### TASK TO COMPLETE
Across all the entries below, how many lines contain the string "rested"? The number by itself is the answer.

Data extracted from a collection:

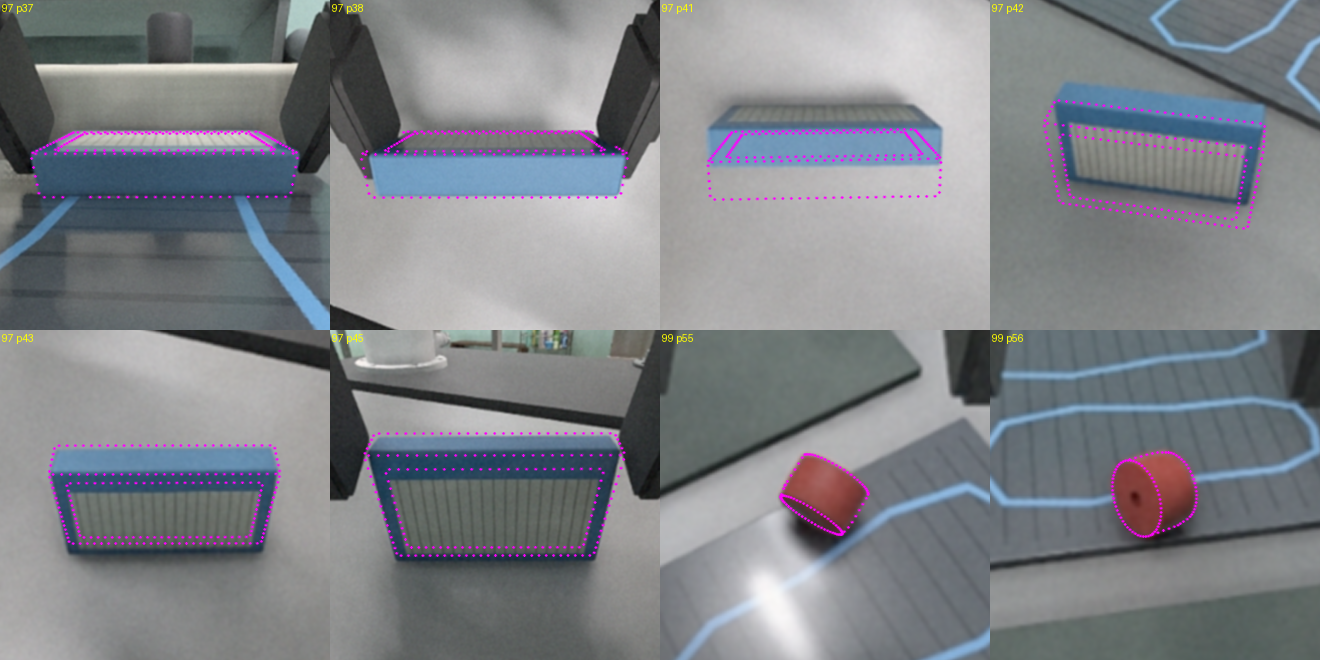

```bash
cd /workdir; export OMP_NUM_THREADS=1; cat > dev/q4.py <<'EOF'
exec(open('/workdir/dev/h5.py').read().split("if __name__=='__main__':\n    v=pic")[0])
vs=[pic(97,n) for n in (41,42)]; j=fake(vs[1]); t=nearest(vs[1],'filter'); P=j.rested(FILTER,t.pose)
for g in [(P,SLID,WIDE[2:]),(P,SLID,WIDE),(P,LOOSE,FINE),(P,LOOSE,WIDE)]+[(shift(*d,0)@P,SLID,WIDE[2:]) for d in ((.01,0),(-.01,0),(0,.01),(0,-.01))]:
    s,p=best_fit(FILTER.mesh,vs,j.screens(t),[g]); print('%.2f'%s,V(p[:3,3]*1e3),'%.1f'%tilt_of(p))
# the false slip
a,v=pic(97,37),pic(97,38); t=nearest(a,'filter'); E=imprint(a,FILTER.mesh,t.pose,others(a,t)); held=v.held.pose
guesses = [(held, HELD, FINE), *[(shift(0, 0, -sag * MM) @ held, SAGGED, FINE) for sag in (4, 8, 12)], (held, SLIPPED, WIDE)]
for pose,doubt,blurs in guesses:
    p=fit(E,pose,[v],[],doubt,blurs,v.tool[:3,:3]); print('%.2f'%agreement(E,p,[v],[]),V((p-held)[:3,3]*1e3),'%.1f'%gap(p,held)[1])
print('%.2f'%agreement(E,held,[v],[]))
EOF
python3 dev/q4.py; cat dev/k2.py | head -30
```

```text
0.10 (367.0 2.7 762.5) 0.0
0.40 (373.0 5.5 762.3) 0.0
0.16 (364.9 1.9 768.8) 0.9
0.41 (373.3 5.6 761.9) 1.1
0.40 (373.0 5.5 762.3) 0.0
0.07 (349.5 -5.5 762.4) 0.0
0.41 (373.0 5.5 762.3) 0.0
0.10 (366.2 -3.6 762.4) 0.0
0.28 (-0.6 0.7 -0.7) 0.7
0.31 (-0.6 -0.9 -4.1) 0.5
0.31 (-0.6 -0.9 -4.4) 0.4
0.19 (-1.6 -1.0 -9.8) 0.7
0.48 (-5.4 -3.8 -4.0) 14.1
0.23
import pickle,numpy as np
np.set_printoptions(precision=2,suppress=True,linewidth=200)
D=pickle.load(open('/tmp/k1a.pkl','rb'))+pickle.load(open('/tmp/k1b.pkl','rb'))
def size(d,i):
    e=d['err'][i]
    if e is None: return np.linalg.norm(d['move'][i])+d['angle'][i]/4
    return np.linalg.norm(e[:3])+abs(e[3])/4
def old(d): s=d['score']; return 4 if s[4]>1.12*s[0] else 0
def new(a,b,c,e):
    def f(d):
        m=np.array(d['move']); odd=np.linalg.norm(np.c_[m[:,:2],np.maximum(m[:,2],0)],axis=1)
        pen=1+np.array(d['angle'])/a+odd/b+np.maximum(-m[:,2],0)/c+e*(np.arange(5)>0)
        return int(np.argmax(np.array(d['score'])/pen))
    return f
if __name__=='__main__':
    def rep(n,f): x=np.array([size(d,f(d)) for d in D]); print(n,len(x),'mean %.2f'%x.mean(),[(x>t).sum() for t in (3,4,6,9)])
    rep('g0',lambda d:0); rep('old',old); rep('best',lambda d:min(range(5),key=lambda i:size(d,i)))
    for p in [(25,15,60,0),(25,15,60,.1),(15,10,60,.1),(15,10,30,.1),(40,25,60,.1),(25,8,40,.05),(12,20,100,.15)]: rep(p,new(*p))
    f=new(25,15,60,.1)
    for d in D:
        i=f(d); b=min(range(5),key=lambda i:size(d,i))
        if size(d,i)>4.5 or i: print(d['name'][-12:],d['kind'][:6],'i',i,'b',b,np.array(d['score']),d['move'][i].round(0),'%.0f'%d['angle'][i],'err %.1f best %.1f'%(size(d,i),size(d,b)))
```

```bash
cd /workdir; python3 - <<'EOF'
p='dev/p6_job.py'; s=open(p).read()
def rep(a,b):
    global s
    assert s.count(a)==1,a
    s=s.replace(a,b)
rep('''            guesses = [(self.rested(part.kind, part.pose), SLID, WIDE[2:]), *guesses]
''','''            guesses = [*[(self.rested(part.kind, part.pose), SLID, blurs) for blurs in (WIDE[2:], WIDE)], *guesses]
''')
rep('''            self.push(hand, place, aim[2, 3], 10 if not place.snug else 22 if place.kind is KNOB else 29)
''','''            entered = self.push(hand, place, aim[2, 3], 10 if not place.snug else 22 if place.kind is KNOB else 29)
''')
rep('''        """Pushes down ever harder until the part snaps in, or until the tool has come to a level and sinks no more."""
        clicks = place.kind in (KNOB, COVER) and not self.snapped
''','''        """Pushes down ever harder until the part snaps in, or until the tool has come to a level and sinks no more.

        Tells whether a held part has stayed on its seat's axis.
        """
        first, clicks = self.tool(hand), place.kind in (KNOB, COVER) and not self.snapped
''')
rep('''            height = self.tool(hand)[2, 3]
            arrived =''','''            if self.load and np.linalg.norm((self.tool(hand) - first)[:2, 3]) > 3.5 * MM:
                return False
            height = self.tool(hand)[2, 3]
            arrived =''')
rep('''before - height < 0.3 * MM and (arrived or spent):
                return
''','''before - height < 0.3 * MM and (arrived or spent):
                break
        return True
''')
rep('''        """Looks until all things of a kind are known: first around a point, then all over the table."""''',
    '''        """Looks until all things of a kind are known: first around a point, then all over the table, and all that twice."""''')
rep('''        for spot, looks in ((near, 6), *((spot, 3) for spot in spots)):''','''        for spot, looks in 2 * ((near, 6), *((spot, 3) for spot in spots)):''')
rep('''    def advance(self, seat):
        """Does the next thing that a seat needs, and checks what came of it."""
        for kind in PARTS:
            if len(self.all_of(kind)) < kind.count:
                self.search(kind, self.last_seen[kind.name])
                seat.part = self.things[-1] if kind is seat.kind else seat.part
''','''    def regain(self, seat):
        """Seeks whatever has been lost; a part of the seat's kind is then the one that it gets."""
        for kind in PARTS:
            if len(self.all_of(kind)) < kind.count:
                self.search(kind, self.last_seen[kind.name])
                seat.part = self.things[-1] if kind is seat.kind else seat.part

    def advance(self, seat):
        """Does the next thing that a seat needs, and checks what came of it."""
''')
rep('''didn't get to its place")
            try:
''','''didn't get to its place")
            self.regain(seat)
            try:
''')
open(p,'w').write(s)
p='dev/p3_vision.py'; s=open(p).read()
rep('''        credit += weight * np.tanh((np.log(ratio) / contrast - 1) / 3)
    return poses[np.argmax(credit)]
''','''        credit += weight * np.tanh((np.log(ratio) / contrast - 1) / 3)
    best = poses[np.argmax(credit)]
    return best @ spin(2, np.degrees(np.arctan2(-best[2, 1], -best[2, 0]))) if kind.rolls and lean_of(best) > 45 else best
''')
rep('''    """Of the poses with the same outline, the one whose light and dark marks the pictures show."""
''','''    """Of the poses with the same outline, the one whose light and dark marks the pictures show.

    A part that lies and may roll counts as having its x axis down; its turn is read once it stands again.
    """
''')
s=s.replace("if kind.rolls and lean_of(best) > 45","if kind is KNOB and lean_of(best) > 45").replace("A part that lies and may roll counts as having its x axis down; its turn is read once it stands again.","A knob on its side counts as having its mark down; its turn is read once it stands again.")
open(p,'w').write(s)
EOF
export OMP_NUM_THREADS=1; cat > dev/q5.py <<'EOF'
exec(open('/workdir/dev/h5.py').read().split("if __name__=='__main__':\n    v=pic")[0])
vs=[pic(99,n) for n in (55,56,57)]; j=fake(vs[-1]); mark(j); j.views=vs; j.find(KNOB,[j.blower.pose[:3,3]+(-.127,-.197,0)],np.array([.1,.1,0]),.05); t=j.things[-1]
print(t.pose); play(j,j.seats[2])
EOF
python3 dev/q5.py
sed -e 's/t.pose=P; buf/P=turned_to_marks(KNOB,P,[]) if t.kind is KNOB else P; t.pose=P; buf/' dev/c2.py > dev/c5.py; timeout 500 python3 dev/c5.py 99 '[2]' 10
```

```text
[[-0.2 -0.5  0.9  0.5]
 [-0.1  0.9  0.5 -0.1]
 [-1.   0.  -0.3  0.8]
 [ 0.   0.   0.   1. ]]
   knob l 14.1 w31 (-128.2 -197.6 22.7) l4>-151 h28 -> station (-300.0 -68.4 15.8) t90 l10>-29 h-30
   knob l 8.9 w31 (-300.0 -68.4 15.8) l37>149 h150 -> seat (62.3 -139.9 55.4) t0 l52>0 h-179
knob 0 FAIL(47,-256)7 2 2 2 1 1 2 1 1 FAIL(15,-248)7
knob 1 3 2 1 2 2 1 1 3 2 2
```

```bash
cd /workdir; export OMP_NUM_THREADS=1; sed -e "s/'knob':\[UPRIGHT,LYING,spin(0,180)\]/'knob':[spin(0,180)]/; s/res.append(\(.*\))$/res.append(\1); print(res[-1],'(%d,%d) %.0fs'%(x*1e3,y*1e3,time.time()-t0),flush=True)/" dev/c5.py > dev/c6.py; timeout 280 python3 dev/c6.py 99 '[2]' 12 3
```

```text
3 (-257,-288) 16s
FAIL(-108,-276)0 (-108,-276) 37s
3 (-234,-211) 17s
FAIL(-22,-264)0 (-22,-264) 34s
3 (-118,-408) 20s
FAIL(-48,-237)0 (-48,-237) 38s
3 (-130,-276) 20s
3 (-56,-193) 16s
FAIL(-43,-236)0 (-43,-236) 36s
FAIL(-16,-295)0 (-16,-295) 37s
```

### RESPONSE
3